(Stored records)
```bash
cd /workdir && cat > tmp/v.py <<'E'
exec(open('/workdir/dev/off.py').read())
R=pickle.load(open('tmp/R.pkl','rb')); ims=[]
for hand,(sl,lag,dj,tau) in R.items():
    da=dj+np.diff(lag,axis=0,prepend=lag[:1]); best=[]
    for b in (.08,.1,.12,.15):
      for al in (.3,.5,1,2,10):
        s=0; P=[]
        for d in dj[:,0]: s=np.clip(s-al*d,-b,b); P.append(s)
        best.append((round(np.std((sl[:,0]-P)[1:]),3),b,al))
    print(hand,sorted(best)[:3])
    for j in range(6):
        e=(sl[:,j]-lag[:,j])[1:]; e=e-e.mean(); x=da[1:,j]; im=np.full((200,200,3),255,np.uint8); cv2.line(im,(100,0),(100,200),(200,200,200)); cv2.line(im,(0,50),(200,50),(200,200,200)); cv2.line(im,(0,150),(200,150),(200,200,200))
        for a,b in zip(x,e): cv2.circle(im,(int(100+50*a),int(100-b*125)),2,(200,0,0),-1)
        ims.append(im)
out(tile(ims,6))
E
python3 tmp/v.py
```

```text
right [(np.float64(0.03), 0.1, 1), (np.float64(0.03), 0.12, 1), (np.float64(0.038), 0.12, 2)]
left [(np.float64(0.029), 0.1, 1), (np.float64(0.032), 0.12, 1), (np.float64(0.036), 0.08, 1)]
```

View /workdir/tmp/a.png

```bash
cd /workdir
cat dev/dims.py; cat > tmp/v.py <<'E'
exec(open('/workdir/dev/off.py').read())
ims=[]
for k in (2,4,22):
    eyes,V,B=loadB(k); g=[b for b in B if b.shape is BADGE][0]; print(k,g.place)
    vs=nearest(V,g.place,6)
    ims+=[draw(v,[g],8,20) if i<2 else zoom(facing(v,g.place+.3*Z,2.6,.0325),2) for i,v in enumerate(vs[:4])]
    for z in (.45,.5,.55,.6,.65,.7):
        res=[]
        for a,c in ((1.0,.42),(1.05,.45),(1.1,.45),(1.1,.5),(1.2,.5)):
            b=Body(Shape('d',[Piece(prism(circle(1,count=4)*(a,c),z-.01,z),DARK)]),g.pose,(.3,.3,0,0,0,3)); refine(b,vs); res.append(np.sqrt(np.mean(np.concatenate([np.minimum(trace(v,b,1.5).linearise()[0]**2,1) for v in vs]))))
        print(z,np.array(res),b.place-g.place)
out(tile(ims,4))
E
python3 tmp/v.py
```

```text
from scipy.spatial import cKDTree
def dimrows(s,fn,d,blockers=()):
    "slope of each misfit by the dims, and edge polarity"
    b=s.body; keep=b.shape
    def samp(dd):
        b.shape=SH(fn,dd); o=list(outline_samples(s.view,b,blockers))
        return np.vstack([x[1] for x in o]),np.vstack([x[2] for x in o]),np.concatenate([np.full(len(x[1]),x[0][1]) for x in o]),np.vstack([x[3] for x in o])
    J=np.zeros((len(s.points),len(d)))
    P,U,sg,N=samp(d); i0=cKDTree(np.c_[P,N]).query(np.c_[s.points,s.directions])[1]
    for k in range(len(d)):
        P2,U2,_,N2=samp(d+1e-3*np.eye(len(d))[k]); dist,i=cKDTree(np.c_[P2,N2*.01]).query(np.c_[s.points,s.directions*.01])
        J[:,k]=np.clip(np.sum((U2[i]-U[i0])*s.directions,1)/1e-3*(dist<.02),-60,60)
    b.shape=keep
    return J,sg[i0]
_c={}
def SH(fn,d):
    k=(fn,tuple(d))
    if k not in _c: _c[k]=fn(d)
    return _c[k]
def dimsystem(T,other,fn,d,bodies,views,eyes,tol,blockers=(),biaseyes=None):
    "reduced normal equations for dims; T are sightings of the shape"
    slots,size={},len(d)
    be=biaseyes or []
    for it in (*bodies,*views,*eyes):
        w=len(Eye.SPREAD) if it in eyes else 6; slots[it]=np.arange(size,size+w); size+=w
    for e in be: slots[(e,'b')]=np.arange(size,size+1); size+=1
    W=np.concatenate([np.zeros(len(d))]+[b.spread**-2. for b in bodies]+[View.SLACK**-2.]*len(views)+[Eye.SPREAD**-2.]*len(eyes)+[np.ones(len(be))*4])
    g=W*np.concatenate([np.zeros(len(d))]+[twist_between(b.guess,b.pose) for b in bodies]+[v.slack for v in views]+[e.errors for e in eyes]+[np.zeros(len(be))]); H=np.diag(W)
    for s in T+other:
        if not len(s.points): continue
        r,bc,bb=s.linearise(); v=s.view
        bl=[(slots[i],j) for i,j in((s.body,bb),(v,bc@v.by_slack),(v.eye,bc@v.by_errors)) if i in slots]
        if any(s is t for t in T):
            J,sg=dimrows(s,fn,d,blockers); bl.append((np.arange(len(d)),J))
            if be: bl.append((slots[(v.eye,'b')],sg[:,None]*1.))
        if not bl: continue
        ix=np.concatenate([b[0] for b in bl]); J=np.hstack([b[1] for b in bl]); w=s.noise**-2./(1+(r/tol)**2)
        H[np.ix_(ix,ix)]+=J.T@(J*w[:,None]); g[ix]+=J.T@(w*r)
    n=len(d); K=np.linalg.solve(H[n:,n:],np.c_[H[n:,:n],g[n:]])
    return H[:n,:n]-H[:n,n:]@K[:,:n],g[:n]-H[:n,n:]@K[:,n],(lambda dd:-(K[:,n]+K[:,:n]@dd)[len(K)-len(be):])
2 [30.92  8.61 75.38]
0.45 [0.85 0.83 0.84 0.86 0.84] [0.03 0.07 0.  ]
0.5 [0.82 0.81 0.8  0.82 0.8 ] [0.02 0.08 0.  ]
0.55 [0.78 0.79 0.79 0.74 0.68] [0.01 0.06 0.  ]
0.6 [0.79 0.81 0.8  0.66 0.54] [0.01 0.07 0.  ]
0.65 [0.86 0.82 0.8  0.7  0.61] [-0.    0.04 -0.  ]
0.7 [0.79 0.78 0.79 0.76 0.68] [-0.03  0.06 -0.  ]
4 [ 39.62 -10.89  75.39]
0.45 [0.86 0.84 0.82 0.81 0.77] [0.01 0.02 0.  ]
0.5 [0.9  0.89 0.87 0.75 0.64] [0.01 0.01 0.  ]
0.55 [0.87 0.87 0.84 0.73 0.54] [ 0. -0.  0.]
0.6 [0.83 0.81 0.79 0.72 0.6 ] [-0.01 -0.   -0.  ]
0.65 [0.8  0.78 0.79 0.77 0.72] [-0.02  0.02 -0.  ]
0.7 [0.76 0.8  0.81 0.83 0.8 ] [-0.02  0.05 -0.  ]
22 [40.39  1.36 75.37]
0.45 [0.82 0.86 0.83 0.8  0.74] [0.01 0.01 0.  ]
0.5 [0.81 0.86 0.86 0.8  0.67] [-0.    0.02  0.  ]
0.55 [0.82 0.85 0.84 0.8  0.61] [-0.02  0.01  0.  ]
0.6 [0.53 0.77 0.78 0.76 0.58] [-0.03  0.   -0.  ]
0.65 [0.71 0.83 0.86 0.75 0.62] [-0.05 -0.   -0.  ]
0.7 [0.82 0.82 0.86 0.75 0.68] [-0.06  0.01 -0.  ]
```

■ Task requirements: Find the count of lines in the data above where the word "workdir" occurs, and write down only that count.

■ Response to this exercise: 5